La France, “pays du cinéma”, s’apprête à commettre un nouvel infanticide. C’est que la mère patrie elle n’aime pas quand ses rejetons sont des rebelles qui refusent de se plier au sacro-saint diktat “Tu feras un film avec une bande de jeunes adultes et leurs problèmes insurmontables dans leur petit 150 m² du 16ème arrondissement ou tu feras une comédie grasse et populaire, mais assure-toi que le film soit moche”. Ils sont prévenus pourtant tous ces jeunes metteurs en scène pleins d’audace et/ou de talent que s’ils sortent des sentiers battus, s’ils viennent de la pub, s’ils aiment un peu trop la belle image et les sujets qui dérangent, ils se feront trucider. Pas d’aides, pas d’exposition, se lancer là-dedans relève du suicide. MAIS il reste des artistes courageux, qui n’ont peur de rien, et sont capables de porter un projet sans concessions jusqu’au bout. Jean-Baptiste Léonetti, réalisateur de publicités surdoué et dont le court métrage le Pays des ours annonçait déjà la couleur, est de cette race là. Un metteur en scène, un vrai, avec de vraies idées et une vision du monde qui n’appartient qu’à lui, et un film à son image. Carré blanc est un choc esthétique, un film qui ne refuse rien et un premier essai d’une maîtrise qui laisse béat.
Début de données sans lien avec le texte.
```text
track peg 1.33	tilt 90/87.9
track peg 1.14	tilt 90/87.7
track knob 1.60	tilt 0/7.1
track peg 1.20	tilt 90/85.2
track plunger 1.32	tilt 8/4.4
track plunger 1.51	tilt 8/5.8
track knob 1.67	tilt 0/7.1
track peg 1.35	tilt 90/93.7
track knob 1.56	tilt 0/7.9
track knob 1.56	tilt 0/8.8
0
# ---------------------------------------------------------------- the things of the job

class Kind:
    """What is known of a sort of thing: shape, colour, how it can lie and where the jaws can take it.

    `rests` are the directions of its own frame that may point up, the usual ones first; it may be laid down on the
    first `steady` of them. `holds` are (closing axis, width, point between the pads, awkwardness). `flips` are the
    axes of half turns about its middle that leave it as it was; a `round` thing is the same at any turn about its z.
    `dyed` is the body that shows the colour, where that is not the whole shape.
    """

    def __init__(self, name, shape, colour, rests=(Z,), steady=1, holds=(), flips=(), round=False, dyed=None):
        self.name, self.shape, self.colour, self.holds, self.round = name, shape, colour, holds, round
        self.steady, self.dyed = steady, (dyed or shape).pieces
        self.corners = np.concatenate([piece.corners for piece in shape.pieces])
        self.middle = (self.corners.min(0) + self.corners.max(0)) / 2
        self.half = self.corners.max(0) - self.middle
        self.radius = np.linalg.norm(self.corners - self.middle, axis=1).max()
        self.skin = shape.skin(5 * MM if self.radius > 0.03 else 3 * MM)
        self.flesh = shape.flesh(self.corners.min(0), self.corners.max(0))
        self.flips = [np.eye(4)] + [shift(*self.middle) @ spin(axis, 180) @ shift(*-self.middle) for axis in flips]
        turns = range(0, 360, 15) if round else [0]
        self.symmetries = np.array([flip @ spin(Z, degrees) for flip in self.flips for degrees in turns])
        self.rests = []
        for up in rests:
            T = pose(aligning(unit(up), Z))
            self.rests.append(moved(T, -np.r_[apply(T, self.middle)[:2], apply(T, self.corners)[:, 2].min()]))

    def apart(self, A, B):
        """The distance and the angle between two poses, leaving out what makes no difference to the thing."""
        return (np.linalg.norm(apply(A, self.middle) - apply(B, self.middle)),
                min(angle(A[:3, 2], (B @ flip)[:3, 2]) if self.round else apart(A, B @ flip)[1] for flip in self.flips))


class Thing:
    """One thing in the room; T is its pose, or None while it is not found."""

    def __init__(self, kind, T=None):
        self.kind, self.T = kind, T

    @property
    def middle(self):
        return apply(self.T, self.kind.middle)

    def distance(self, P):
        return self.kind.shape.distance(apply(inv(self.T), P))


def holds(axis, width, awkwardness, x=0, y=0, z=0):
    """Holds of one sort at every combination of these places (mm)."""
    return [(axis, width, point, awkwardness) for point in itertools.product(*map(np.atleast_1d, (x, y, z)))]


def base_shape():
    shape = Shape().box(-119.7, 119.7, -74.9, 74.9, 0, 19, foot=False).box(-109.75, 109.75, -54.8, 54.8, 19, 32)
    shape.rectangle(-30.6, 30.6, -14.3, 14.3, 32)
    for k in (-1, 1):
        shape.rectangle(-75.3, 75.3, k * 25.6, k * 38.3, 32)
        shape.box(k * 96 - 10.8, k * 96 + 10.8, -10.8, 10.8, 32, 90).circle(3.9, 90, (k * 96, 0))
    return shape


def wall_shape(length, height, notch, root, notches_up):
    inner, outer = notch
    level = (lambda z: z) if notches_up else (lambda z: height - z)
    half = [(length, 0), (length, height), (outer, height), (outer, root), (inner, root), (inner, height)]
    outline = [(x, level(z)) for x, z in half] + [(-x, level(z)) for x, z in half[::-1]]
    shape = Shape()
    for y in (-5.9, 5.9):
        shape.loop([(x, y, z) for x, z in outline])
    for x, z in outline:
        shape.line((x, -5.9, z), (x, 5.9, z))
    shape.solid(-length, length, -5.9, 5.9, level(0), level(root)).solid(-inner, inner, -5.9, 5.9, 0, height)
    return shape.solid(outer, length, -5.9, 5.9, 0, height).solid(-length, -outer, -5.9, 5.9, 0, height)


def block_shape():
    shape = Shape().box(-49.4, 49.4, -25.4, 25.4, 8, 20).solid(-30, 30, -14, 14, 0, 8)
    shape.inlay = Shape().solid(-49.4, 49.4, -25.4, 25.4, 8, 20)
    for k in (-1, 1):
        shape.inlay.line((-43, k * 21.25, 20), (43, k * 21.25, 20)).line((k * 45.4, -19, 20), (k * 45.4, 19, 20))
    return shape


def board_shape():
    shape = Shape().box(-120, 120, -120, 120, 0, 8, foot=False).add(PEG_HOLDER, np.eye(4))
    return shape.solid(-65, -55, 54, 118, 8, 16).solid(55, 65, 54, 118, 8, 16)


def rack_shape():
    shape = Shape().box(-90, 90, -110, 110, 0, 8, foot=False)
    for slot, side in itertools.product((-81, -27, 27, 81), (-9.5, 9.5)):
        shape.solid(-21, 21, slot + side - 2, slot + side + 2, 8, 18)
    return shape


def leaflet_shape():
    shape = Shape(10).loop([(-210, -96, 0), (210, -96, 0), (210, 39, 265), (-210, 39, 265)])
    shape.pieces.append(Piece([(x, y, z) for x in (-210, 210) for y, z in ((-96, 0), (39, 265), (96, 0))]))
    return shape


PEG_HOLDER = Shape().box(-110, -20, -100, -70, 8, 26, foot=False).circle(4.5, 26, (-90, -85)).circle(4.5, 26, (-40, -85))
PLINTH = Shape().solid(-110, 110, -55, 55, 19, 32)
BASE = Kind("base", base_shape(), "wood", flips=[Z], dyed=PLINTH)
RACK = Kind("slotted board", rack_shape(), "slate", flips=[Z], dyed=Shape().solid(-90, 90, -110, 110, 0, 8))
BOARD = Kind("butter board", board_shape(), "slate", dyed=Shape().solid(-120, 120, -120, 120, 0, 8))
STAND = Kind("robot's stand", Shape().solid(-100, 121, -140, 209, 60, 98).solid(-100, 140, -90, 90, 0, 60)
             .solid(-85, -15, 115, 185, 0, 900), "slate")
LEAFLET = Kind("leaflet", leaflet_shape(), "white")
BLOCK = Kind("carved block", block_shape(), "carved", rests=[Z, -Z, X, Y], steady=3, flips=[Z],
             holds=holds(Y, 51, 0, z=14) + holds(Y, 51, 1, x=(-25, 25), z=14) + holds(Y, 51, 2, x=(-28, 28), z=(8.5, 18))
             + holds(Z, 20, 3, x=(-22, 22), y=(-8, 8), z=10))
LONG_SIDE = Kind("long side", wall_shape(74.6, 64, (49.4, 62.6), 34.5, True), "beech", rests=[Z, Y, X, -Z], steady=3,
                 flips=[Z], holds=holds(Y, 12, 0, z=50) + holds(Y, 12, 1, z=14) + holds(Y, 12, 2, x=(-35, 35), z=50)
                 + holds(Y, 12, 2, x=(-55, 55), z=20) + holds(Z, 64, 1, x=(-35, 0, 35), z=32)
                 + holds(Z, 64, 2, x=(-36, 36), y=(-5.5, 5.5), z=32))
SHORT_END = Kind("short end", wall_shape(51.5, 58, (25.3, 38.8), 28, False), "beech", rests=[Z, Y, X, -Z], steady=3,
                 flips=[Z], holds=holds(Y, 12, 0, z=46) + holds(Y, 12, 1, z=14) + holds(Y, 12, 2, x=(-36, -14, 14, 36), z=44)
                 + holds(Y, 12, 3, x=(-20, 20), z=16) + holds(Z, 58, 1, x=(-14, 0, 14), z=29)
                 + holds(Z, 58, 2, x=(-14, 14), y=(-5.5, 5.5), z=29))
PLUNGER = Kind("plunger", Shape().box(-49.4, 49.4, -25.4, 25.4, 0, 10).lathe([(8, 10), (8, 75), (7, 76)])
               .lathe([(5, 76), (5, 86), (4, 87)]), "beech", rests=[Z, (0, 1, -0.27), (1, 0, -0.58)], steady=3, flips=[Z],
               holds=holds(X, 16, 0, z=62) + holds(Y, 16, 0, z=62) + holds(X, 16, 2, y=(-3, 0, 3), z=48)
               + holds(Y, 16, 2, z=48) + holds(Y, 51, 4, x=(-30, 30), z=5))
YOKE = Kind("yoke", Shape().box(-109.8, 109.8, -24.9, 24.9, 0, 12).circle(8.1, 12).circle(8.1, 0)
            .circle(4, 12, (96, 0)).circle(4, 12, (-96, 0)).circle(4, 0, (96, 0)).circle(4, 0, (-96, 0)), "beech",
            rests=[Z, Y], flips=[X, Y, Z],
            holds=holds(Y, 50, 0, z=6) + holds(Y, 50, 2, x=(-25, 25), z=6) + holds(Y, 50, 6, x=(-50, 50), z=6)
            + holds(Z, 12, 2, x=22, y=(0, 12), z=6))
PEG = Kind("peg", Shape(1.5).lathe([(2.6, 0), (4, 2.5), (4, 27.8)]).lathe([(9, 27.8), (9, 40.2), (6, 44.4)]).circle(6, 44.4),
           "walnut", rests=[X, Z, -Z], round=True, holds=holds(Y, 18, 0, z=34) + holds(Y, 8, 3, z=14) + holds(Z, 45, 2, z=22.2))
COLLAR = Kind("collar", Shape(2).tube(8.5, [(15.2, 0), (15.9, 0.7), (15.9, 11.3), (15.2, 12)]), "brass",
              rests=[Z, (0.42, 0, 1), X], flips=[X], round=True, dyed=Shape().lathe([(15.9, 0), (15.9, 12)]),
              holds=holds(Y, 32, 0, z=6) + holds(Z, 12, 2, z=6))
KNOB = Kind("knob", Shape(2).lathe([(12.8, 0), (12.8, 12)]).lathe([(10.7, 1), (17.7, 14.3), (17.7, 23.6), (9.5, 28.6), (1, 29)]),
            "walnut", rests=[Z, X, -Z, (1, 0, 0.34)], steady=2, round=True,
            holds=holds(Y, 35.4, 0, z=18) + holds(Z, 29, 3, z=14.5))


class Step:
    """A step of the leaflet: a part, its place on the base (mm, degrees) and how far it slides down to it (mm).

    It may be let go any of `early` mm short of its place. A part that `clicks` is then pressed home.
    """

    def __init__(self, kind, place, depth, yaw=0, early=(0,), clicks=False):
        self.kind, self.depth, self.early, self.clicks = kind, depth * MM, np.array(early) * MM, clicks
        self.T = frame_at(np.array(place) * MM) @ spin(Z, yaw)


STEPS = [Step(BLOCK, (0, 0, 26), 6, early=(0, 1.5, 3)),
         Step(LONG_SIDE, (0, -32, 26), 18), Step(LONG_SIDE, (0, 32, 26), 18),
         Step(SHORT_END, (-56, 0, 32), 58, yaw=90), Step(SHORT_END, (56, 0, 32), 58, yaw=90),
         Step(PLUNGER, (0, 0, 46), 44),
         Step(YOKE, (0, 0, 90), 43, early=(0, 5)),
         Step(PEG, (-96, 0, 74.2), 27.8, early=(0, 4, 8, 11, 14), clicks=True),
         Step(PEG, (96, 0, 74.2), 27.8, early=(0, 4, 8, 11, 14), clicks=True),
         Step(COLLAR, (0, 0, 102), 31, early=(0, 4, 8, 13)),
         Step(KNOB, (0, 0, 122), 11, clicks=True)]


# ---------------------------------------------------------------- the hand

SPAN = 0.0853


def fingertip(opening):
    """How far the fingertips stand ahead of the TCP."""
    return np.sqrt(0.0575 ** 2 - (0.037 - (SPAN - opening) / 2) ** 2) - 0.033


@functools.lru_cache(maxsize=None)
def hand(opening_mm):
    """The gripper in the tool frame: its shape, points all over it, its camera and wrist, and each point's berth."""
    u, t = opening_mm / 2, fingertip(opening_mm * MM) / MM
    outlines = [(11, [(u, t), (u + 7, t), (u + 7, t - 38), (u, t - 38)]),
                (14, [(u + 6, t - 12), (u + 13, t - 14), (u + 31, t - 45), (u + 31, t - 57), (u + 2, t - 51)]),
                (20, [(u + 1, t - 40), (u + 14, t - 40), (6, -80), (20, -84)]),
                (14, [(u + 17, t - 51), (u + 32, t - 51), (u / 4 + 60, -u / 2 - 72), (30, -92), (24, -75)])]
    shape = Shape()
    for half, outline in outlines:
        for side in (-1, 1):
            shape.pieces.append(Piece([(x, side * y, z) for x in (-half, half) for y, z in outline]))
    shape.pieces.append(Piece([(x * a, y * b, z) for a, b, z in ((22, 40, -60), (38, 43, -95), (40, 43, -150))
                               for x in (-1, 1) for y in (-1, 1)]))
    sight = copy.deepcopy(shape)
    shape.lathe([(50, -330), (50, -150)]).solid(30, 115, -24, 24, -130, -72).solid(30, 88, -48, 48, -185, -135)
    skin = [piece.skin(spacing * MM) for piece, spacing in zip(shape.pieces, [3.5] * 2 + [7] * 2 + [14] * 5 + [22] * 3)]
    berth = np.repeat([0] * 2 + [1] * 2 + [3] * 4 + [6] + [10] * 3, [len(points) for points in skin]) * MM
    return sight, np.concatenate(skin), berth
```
Ce qui frappe immédiatement avec Carré blanc, c’est l’impossibilité de classer le film dans un ou même une poignée de genres. Le film échappe à toute étiquette, flirtant avec le drame social, le cinéma d’anticipation, le film de vengeance, la romance et tant d’autres encore. On sera également tenté d’y voir des références et influences, comme toujours. Elles ont beau être évidentes dans les échos à certains jalons essentiels du cinéma, de 1984 à Soleil vert, Carré blanc s’en échappe pour bâtir sa mythologie propre. On y navigue dans une société issue d’un univers d’anticipation, à moins qu’il ne s’agisse d’un monde parallèle au notre, un empire totalitaire dans lequel les entretiens d’embauche sont de l’humiliation pure, où les sourires sont forcés, où la mort est banalisée. Dans ce monde, la notion d’identité n’est plus, la violence est partout et soudaine, les règles sociales sont établies selon la loi de la jungle. Au milieu de cet univers fascinant par ses choix graphiques, il y a un homme dont on ne sait pas s’il s’est résigné à entrer dans la peau de l’ennemi ou s’il prépare la pire des vengeances, non plus froide mais glaciale. Il y a également un couple au cœur de ce Carré blanc. Serait-ce une histoire d’amour? Oui, en partie aussi, dans un monde déshumanisé, dans lequel les sentiments n’ont plus leur place, un couple s’aime et se déchire. Carré blanc est un objet de cinéma qui passionne, ouvrant autant sur un discours symbolique que sur des réflexions bien plus évidentes, mais qui n’en font pas un film à thèse pour autant. Véritable film d’auteur autant que film de genres, la forme plurielle étant celle qui le définit au mieux, ce premier long métrage de Jean-Baptiste Léonetti est tout autant épuré que follement ambitieux, dépassant d’une tête tous les essais hexagonaux dans l’anticipation et/ou la SF, mais contrairement aux autres, il est avant tout réussi. Car quand le résultat final rejoint les ambitions de départ, on parle bien de réussite, fracassante dans le cas présent. Froid, sec, parcouru de lignes rigides, Carré blanc est un exemple de film à priori désincarné mais qui parvient contre toute attente à une vision remplie d’humanité.
Étourdissant par sa vision de l’humanité asservie et au libre arbitre annihilé, carré blanc fait forte impression sur tous les plans. Sur le fond, on l’a compris, c’est fascinant jusque dans sa résolution à la fois logique et bouleversante. Mais si le film est aussi puissant, c’est qu’à l’image il en impose. Le couple Julie Gayet / Sami Bouajila, sans oublier Jean-Pierre Andréani, compose des personnages complexes dans leur caractérisation et leur évolution, avec talent et implication, bien conscients de l’immense potentiel de l’entreprise passionnée. À la mise en scène, Jean-Baptiste Léonetti transcende tout ça. Dans ses compositions géométriques, sa recherche de symétrie, le tempo parfait de son montage, il s’impose comme un fabuleux créateur d’images sans pour autant tomber dans la pose ou l’esthétisme gratuit. Sa mise en scène rejoint complètement son propos et crée une fusion magique entre la fable cruelle et la rigueur du cadre. Froid, clinique, amoral, Carré blanc est une réussite éblouissante pour un premier film, une promesse d’avenir comme on aimerait en voir plus souvent et une nouvelle preuve que quand l’audace s’accompagne de talent, ça donne de grandes et belles choses. Bravo.